Sam bent down to give Dean better light; not a single car had passed in the two hours they'd been here. Sam figured either they were due for a cop to swing by, or no one gave a good goddamn about the dead in this town. "Guess no one wanted to pony up and send his bones back to Uruguay."

Dean's head popped back up, like a meerkat on the Kalahari. "I thought it was Paraguay?"

Sam lifted a shoulder and let it drop. It didn't matter. "Might have been Bolivia." He trained the flashlight onto the dirt-covered lid. Dean didn't seem to mind doing the heavy lifting. In fact, Dean had yanked the shovel out of Sam's hands without a word, had started digging and Sam just had to watch. Par for the damn course, Dean acting like Sam was incapable of handling anything more strenuous than opening up the laptop.

The coffin was soon uncovered enough, and Sam handed Dean the crowbar. The lid came up with a screech of iron against wood and Sam winced. That wasn't a sound you got used to, no matter how many times you heard it.

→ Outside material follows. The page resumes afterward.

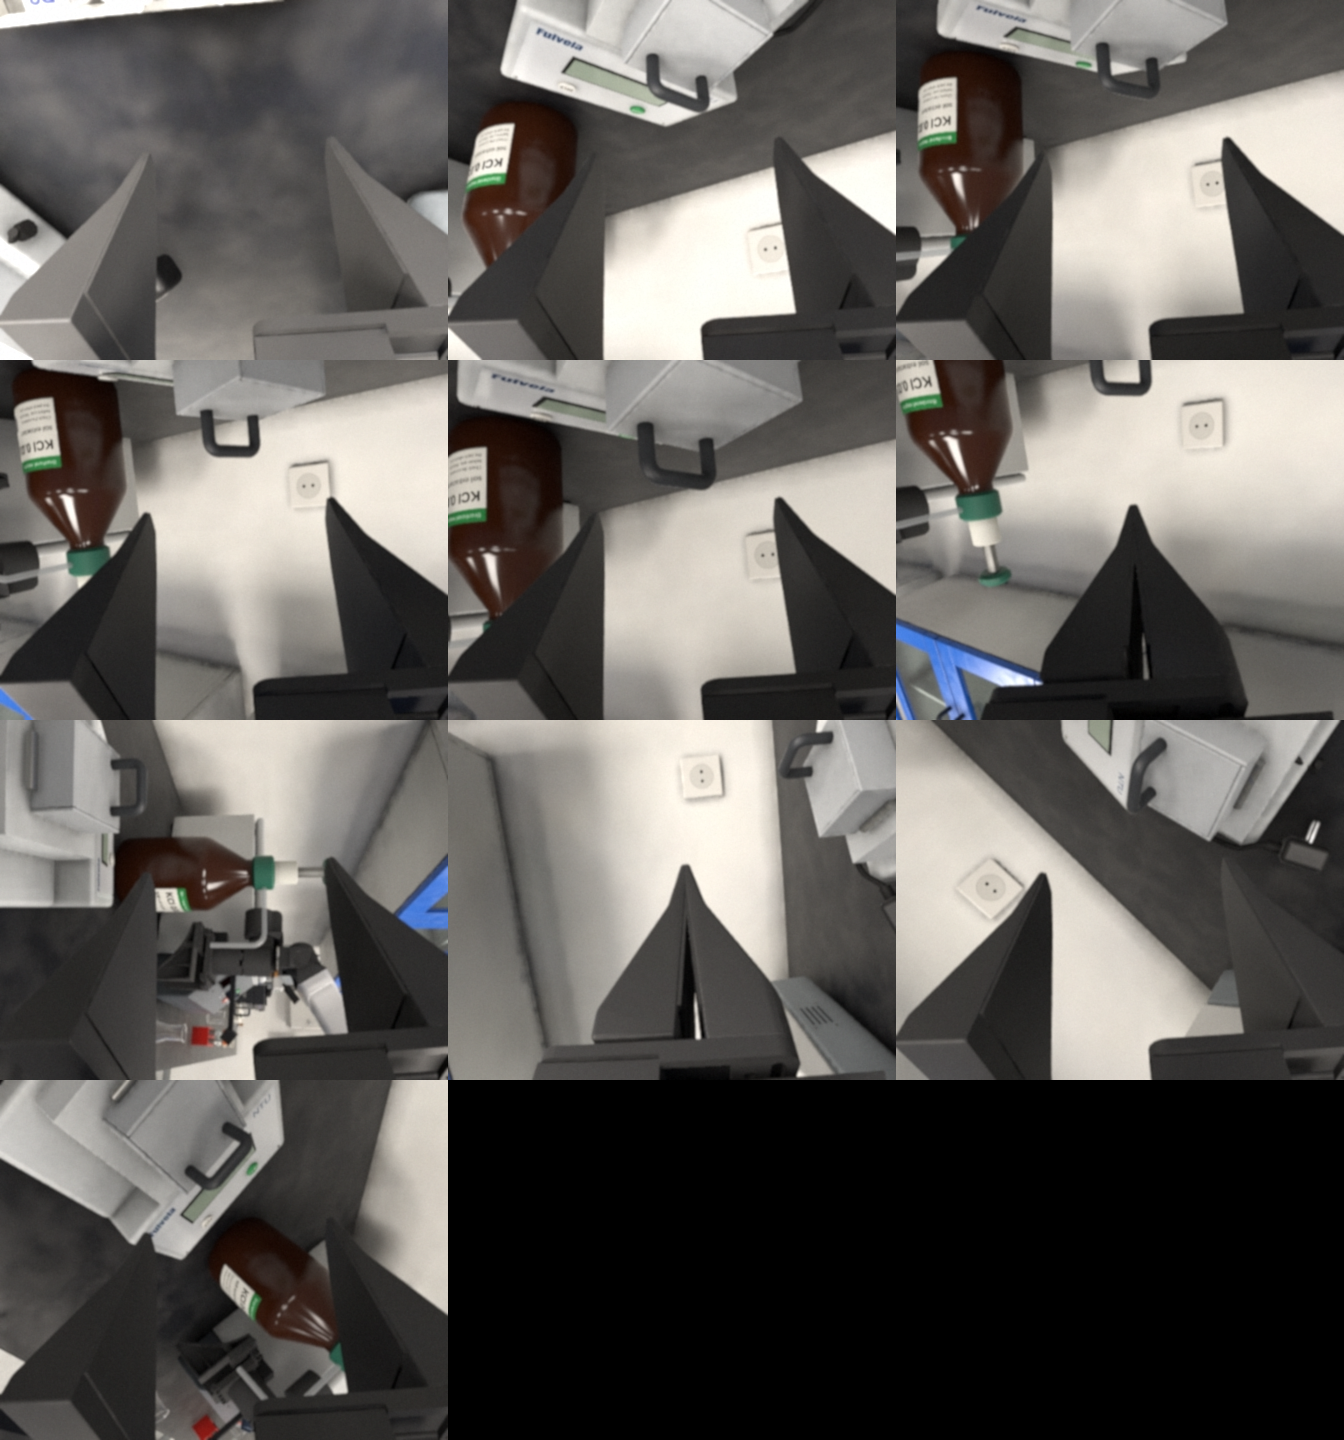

Dean shook his head, a foot on either side of the now-gaping coffin. The dry soil had been kind to the body — Sam shone the light right in and saw that Lucio Jorge was desiccated, not rotting. God, why didn't people get cremated as a matter of course? It would make their job so much easier. Actually, it might make their job redundant. Strange that Sam couldn't quite decide if that was a good thing or not.

Dean made a quick survey to ensure that all body parts were there, as much as you could with a flashlight and limited time. It was closer to dawn than midnight, and Dean declared he was getting hungry, just before he asked for the jerrycan. Typical first-response: torch the damn body. See if that cleared things up. Maybe worked a quarter of the time, but always worth the effort. Damn, Sam had forgotten how much of this job was tedium and dirt.

As Dean untwisted the cap, Sam heard him say, "What's so bad about a few pirates?" followed by the slosh and splash of the can being emptied.

"Movies like that have no nutritional value whatsoever. Mindless brain candy," Sam replied, the gas fumes wafting into the night air. Dammit, he likes being down in a confined space, surrounded by noxious fumes.

"Yeah," Dean's voice came, earth-muted. "That's what I mean."

The jerrycan was passed back up empty and Sam handed down the bag of road salt that Dean kept in the trunk. It had been around since winter, when they'd stolen a dozen or more bags from a parked city salt truck in Utah. Sam watched as Dean thumped it against his knee to break up the crystallized chunks that had formed over the last few months. "This our last bag?" he asked. "It's gonna be a bitch to find more out of season." He stood up, put both elbows on the edge of the grave, legs scissored over the open coffin. "I mean. The bony chick's pretty hot, and that octopus thing was fucking great. Really realistic," like he knew about giant squid. "And Depp was awesome."

"Dean," Sam warned, just as a cool breeze sheered across his shoulders.

One hand lifted, then fell to the earthen edge. "Some people just want all this angst with their entertainment. Why does it always have to be with the blahblahblah and the teary goodbyes. Why can't people just stuff their faces with popcorn and Twizzlers and have some fun?"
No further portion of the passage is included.